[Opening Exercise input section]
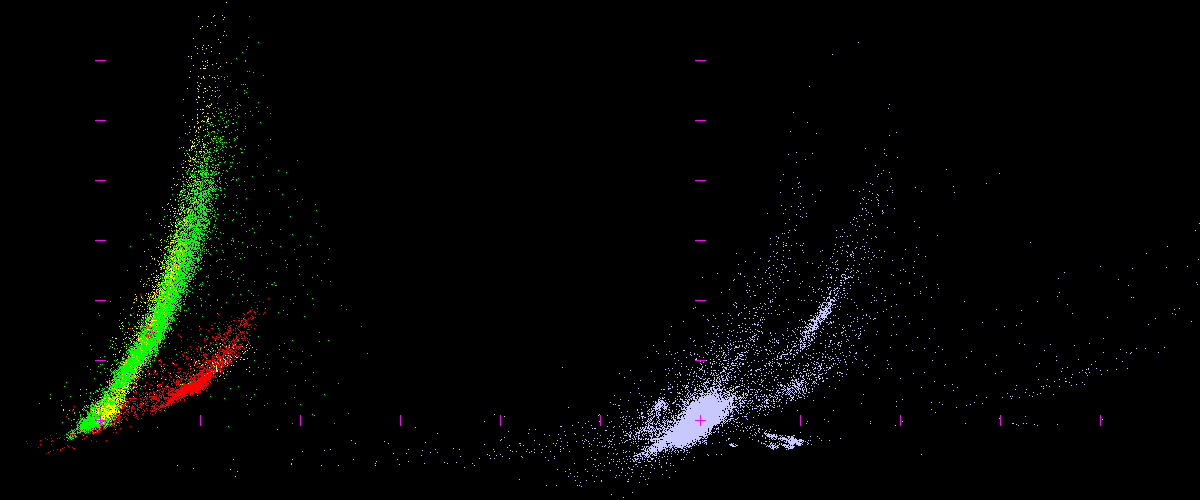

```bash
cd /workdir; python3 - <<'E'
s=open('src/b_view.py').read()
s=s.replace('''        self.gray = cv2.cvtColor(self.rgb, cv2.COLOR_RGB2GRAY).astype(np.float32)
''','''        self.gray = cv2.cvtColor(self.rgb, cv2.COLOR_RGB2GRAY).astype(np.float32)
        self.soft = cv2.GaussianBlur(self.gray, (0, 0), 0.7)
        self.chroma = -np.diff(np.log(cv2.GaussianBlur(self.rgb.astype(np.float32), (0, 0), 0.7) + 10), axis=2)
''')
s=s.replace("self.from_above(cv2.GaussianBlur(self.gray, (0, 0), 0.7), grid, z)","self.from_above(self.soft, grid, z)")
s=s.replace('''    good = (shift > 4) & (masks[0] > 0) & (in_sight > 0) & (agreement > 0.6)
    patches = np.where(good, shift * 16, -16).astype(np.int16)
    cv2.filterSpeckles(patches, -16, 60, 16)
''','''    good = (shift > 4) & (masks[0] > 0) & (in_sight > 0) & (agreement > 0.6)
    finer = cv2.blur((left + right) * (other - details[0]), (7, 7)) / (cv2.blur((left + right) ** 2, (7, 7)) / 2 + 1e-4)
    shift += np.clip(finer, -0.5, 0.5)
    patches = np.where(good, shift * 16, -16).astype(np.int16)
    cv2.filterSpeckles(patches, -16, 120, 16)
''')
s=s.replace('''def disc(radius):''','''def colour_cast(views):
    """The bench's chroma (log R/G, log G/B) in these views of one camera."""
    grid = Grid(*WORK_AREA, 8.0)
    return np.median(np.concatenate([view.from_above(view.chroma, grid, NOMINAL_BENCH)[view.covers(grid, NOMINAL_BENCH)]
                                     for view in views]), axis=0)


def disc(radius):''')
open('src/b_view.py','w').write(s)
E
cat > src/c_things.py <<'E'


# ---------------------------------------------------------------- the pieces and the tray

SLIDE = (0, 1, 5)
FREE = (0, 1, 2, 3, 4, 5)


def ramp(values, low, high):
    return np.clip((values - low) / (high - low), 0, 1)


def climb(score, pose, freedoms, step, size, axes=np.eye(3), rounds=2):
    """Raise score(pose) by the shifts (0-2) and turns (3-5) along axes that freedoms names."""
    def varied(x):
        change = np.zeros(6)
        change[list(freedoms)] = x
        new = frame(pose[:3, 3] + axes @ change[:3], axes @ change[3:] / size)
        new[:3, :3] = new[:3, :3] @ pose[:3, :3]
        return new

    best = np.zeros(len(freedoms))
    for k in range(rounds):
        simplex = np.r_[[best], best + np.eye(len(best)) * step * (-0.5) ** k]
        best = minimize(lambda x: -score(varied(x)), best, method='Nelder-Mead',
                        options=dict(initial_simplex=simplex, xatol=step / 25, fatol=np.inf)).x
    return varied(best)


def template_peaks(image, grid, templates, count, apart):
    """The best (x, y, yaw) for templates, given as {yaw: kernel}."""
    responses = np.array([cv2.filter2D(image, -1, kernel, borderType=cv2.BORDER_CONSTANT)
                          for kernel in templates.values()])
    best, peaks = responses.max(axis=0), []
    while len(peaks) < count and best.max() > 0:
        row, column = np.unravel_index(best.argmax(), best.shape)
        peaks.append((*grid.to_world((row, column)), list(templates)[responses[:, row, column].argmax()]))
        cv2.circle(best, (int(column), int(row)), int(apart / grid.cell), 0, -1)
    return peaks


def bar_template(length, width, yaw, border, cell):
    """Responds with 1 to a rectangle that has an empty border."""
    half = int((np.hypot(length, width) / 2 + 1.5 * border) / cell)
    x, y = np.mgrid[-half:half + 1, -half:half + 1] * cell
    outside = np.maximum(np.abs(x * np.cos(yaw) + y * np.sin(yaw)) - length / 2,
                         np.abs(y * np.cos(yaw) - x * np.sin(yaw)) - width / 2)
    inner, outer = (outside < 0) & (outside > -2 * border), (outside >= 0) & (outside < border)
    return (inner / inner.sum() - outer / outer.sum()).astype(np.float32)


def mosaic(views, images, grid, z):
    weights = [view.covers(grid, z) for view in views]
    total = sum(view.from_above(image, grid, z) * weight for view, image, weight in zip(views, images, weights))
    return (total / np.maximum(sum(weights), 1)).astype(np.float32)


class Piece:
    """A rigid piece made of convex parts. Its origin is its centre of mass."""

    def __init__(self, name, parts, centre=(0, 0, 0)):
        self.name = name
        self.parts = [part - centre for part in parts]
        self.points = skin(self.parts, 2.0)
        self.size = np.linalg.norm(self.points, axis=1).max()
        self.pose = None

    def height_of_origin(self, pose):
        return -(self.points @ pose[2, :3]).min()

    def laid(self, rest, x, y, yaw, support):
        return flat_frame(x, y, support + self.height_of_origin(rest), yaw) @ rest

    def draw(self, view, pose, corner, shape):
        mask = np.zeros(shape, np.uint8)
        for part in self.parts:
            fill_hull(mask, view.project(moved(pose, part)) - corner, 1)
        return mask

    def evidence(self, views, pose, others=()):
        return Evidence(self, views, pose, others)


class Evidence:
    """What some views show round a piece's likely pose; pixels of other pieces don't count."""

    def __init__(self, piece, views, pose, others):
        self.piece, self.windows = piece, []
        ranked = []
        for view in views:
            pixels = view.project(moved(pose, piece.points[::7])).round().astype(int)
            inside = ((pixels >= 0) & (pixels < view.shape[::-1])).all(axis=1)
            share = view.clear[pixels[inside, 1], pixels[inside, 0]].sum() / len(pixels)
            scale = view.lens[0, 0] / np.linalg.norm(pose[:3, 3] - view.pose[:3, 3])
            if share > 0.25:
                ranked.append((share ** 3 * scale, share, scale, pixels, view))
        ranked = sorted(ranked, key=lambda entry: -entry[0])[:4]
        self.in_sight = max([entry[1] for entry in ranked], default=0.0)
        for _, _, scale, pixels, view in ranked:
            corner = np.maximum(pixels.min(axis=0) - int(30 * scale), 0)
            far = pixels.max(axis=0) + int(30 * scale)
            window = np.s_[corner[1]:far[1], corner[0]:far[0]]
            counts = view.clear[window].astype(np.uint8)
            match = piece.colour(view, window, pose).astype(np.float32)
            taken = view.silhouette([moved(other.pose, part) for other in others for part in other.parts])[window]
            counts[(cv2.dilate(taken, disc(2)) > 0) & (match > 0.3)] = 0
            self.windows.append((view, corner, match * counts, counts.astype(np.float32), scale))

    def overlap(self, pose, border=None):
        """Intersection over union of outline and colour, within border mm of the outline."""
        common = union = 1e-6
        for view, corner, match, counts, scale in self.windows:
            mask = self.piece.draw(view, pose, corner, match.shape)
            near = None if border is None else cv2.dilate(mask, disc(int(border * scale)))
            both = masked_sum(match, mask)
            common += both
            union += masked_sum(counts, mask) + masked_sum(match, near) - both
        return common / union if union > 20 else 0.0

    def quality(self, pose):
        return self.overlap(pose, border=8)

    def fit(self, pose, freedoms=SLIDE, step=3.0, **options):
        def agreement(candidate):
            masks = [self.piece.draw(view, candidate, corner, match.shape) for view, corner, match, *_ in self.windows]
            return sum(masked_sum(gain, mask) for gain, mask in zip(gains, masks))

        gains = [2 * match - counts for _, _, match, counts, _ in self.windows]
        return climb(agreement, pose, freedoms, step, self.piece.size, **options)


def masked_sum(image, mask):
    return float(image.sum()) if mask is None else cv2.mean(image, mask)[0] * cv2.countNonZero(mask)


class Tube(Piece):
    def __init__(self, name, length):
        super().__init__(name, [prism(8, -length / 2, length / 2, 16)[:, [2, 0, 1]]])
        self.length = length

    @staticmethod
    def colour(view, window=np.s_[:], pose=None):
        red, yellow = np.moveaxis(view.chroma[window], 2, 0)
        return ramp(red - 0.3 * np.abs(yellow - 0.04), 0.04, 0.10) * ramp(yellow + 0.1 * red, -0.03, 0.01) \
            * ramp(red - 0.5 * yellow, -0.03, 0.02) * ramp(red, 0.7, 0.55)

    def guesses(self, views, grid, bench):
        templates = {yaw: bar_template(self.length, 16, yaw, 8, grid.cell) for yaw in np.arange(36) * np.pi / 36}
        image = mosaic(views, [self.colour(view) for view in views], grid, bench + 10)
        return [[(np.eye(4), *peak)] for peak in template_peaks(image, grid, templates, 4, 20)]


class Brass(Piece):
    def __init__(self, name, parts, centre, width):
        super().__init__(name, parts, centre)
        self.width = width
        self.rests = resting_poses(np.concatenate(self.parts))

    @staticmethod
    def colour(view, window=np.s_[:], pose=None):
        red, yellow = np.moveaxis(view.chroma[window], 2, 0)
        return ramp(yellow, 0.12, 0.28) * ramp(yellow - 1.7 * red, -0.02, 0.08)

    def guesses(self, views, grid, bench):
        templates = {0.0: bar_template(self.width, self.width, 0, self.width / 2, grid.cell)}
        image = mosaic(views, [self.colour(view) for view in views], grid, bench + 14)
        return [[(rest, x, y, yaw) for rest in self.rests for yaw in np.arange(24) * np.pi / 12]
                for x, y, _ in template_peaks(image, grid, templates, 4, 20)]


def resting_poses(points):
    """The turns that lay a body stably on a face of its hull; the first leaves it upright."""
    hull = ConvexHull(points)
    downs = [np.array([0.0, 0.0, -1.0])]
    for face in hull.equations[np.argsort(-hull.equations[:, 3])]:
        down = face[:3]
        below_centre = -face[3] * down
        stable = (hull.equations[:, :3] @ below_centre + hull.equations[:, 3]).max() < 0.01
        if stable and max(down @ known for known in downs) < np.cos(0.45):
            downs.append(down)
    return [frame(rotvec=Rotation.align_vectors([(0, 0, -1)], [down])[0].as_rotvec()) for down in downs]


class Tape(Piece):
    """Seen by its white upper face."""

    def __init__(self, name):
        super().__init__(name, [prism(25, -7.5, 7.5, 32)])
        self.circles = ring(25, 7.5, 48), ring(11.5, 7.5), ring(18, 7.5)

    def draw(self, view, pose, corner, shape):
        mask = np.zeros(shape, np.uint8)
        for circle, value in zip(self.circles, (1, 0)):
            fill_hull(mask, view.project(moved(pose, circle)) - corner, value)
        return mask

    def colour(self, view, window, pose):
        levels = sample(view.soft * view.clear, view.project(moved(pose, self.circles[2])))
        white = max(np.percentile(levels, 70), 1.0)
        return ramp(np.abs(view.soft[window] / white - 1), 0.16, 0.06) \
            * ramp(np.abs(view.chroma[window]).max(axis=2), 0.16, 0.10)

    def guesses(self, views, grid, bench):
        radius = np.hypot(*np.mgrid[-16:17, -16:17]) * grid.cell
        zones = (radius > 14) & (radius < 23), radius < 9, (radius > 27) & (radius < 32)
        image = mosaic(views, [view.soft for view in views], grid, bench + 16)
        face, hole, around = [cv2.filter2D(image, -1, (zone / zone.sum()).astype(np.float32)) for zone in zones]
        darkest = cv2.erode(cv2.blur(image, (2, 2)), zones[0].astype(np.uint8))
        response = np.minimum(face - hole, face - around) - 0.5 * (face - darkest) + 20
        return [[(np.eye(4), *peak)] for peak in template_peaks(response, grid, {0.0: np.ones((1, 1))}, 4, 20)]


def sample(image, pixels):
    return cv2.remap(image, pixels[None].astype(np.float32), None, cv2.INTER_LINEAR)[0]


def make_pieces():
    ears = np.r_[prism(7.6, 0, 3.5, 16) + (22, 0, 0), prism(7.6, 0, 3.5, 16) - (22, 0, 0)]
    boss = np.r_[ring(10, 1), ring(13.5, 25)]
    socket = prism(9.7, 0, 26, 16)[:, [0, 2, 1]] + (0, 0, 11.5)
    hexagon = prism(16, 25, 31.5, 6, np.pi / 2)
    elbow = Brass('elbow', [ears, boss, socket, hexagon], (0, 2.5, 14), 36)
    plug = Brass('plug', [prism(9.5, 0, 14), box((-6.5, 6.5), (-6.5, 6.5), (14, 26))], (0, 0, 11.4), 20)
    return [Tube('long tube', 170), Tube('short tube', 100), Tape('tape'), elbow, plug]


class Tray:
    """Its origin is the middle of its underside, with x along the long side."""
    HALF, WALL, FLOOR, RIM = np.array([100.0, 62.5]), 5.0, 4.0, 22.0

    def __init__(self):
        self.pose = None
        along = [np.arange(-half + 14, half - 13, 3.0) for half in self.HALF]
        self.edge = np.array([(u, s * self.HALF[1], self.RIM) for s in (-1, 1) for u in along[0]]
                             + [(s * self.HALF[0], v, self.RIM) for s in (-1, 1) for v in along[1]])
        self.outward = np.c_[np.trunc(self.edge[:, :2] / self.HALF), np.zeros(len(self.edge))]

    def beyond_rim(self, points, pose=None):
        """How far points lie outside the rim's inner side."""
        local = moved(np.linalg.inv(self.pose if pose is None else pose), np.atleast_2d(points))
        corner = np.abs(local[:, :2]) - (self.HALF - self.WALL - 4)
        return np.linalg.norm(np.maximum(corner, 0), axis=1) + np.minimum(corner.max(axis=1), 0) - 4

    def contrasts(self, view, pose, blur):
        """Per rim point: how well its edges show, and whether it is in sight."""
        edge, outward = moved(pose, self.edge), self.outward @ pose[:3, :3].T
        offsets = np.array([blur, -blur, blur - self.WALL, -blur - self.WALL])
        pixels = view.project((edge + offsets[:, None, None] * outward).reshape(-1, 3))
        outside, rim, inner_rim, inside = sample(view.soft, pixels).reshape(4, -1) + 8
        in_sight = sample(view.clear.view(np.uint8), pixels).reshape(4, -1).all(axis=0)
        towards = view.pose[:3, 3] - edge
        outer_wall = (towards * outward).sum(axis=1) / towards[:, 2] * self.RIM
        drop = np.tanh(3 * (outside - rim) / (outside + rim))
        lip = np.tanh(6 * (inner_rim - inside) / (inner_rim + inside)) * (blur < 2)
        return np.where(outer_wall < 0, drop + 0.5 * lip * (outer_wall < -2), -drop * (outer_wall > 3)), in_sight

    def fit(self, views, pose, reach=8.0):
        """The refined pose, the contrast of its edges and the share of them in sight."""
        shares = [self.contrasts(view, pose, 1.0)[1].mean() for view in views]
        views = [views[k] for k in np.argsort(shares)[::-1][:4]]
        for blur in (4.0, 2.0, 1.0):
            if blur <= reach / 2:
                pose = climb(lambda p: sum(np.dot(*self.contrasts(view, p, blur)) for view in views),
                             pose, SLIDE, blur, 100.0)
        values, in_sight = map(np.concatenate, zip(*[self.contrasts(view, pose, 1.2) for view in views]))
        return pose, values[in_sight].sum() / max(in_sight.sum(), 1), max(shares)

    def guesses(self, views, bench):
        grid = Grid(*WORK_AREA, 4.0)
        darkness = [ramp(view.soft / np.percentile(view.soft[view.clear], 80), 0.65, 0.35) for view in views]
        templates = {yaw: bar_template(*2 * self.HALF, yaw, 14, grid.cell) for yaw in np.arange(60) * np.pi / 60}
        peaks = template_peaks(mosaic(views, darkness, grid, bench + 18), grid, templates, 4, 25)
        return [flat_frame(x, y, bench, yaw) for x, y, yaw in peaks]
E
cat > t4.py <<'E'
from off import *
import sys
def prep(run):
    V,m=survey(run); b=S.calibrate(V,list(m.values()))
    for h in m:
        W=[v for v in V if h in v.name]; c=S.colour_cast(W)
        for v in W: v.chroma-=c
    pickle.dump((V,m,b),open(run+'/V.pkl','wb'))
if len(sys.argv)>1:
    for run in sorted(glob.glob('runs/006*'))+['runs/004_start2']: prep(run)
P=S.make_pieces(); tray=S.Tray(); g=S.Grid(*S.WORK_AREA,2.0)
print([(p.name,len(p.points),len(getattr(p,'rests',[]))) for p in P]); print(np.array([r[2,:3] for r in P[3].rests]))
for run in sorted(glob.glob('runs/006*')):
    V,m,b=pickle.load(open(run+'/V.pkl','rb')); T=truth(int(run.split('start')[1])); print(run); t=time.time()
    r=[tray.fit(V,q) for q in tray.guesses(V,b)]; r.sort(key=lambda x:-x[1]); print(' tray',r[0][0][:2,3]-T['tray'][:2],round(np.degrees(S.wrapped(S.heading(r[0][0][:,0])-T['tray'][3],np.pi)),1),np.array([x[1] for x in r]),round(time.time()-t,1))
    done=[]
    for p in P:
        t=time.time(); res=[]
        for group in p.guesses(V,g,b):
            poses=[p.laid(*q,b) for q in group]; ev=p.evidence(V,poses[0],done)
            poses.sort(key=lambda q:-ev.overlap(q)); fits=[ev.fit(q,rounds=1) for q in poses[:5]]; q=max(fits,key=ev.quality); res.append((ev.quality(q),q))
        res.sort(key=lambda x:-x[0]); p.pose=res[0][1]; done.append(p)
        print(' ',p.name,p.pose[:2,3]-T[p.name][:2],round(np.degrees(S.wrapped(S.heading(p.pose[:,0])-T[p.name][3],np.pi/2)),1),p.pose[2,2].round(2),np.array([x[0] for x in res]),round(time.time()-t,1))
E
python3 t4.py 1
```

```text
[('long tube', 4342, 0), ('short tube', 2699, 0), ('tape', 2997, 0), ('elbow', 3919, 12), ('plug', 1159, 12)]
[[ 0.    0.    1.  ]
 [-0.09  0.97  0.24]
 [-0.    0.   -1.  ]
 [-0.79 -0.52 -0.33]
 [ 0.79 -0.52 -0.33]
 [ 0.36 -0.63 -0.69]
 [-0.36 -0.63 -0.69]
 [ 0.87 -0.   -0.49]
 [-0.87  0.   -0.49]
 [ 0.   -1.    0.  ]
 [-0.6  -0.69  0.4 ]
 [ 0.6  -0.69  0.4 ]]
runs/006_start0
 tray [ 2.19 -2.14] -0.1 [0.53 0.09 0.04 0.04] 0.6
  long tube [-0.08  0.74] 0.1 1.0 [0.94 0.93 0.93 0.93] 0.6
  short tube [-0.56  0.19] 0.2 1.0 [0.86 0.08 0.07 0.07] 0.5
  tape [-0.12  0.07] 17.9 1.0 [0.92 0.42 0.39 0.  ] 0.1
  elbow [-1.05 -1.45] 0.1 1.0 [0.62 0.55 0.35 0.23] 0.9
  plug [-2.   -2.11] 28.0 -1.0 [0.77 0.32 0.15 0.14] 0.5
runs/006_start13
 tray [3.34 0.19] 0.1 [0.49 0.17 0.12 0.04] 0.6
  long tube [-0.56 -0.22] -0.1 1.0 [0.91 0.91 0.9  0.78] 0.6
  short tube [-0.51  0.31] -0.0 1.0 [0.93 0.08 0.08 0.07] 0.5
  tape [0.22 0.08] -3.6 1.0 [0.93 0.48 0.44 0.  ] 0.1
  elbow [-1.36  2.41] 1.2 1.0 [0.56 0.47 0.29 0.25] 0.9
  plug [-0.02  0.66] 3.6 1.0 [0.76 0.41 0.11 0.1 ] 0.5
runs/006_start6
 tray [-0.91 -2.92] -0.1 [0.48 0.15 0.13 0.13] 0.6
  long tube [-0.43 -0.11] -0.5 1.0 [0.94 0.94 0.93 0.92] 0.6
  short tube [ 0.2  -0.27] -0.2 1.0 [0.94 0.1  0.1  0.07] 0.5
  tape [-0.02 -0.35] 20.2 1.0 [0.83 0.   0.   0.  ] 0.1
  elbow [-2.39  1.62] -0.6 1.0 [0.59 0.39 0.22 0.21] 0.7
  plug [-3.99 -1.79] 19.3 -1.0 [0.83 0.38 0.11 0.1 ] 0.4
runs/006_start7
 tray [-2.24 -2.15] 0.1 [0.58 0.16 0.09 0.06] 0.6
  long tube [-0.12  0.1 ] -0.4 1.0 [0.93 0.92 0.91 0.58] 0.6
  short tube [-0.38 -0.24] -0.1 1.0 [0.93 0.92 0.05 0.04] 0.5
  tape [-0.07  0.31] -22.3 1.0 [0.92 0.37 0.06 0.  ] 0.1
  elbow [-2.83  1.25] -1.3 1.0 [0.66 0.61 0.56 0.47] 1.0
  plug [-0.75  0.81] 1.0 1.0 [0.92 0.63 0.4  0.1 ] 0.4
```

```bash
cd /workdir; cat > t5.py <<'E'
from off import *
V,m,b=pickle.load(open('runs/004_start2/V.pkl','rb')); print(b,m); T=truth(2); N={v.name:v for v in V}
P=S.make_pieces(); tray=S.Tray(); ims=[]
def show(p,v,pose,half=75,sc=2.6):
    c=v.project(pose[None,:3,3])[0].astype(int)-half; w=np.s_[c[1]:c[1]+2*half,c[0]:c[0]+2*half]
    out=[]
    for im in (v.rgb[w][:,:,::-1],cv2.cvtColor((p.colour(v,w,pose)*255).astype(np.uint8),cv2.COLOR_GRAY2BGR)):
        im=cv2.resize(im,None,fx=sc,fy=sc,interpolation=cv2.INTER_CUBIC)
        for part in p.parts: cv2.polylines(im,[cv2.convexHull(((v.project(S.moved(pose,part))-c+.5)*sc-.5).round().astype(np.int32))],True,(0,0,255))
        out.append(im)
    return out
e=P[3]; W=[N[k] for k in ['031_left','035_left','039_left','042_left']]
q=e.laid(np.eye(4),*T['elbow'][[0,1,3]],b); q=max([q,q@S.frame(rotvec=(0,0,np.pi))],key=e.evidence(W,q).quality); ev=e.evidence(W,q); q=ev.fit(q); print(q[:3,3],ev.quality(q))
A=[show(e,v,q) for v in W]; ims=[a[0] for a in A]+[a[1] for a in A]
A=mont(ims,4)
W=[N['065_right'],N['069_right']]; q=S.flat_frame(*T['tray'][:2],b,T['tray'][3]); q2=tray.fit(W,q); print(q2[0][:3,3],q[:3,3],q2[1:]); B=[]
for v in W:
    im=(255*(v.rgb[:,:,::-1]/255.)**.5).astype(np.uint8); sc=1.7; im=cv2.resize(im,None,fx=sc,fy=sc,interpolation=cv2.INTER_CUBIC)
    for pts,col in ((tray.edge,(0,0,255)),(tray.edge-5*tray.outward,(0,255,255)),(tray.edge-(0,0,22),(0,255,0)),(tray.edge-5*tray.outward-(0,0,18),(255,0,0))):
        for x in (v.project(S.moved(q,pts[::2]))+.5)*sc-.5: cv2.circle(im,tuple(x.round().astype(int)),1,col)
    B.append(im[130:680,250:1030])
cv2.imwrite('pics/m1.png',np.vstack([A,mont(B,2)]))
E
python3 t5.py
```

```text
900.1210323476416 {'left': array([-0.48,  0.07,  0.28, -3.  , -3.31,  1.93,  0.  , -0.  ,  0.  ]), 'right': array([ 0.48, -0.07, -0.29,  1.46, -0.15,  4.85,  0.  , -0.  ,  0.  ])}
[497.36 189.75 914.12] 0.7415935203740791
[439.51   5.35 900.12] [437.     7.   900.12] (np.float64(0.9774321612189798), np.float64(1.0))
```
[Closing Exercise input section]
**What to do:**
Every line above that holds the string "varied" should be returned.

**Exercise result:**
    def varied(x):
        best = minimize(lambda x: -score(varied(x)), best, method='Nelder-Mead',
    return varied(best)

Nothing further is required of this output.